Tuesday, April 17, 2007

the soul should stand ajar

"The soul should always stand ajar. Ready to welcome the ecstatic experience." - Emily Dickinson

i am ready
... but imprisoned
too frail for earthly values and structures
that weigh heavier until my spirit is crushed
from seemingly meaningless matter such as work
daily conformity
societal structures
a cruel word
or demanding schedule

"The work of art which I do not make, none other will ever make it." - Simone Weil

So how do I make it?
Leave my mark?
Take the bottled-up passion and explode into final fullness?
Is the afterlife beyond death the only place where this can be?

Currently reading : If Grace Is True: Why God Will Save Every Person; By Philip Gulley

Tuesday, April 03, 2007

taste and see

Beautiful thoughts from Chapter 9 of "Take This Bread", by Sara Miles; mirrors my thoughts and current state:

"[The stories of Jesus both pre and post resurrection, eating and meeting with people - revealing himself in bread and wine] point to ... a radically inclusive love that accompanied people in the most ordinary of actions - eating, drinking, walking - and stayed with them, through fear, even past death. That love meant giving yourself away, emrbacing outsiders as family, empyting yourself to feed and live for others. The stories illuminated the holiness located in mortal human bodies, and the promise that people could see God by cherishing all those different bodies the way God did. They spoke of a communion so much vaster than any church could contain: one I had sensed all my life could be expressed in the sharing of food, particularly with strangers..."

"Conversion isn't... a moment. It's a process, and it keeps happening, with cycles of acceptance and resistance, epiphany and doubt... I began to understand why so many people chose to be 'born-again' and follow strict rules that would tell them what to do, once and for all. It was tempting to rely on formula... that became itself a form of idolatry and kept you from experiencing God in your flesh, in the complicated flesh of others. It was tempting to proclaim yourself 'saved' and go back to sleep.

The faith I was finding was jagged and more difficult. It wasn't about abstract theological debates: Does God exist? Are sin and salvation predestined? Or even about political/idealogical ones: Is capital punishment a sin? Is there a scriptural foundation for accepting homosexuality?

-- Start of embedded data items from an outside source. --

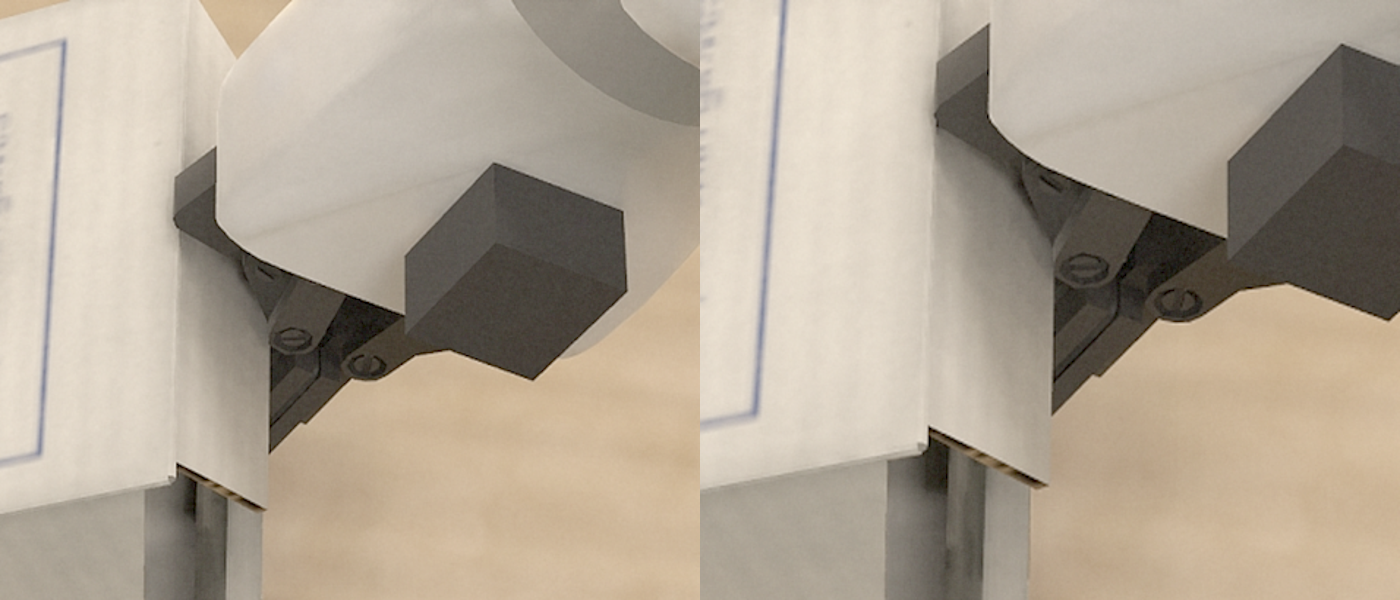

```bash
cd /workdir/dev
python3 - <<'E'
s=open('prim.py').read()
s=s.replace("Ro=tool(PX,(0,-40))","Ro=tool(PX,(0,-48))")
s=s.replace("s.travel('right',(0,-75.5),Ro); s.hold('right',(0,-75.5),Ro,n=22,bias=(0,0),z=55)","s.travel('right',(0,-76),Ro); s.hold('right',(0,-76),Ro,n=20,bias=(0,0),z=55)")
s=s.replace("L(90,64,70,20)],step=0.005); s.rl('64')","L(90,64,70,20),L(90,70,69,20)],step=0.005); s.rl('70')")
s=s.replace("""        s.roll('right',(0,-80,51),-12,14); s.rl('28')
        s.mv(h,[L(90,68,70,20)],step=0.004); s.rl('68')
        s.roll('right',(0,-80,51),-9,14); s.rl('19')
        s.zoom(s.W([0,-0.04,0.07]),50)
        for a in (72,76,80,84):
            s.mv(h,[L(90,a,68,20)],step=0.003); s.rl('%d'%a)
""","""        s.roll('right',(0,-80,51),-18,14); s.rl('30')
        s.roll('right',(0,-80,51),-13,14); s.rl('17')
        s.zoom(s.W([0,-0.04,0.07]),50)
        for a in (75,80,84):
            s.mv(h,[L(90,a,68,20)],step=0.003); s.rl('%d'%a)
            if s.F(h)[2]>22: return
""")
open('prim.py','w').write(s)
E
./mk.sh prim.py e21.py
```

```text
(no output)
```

It was about action. Taste and see, the Bible said, and I did. I was tasting a connection between communion and food - between my burgeoning religion and my real life. My first, questioning year at church ended with a question whose urgency would propel me into work I'd never imagined: Now that you've taken the bread, what are you going to do?"


Currently listening : Underneath the Stars By Kate Rusby

Monday, April 02, 2007

foodie heaven

As she shares of faith, food and feeding as a spiritual act, local San Franciscan Sara Miles, mentions the heavenly 'foodieness' of San Francisco... so true.

"San Francisco was possibly the most food-obssessed place in America. My brother had left New York restaurant work to become executive chef at a culinary school in Vermont. His interns begged to work in San Francisco; his graduates settled gratefully among the oyster fanatics and organic strawberry farmers. San Francisco's fanciest restaurants had become glamorized as high culture, with chefs as local pundits and celebrities. Even neighborhood cafes offered baby mache salad and grilled fennel, lavender creme brulee and pedigreed beef. All over the city, gleaming botique markets displayed the perfect organic peach, the rarest handmade goat cheese, twelve different kinds of artisanal bread. There were stores that sold only chocolates or only virgin olive oil or only rare coffees. It was foodie heaven." - "Take This Bread", by Sara Miles

Currently Watching: Who Killed the Electric Car?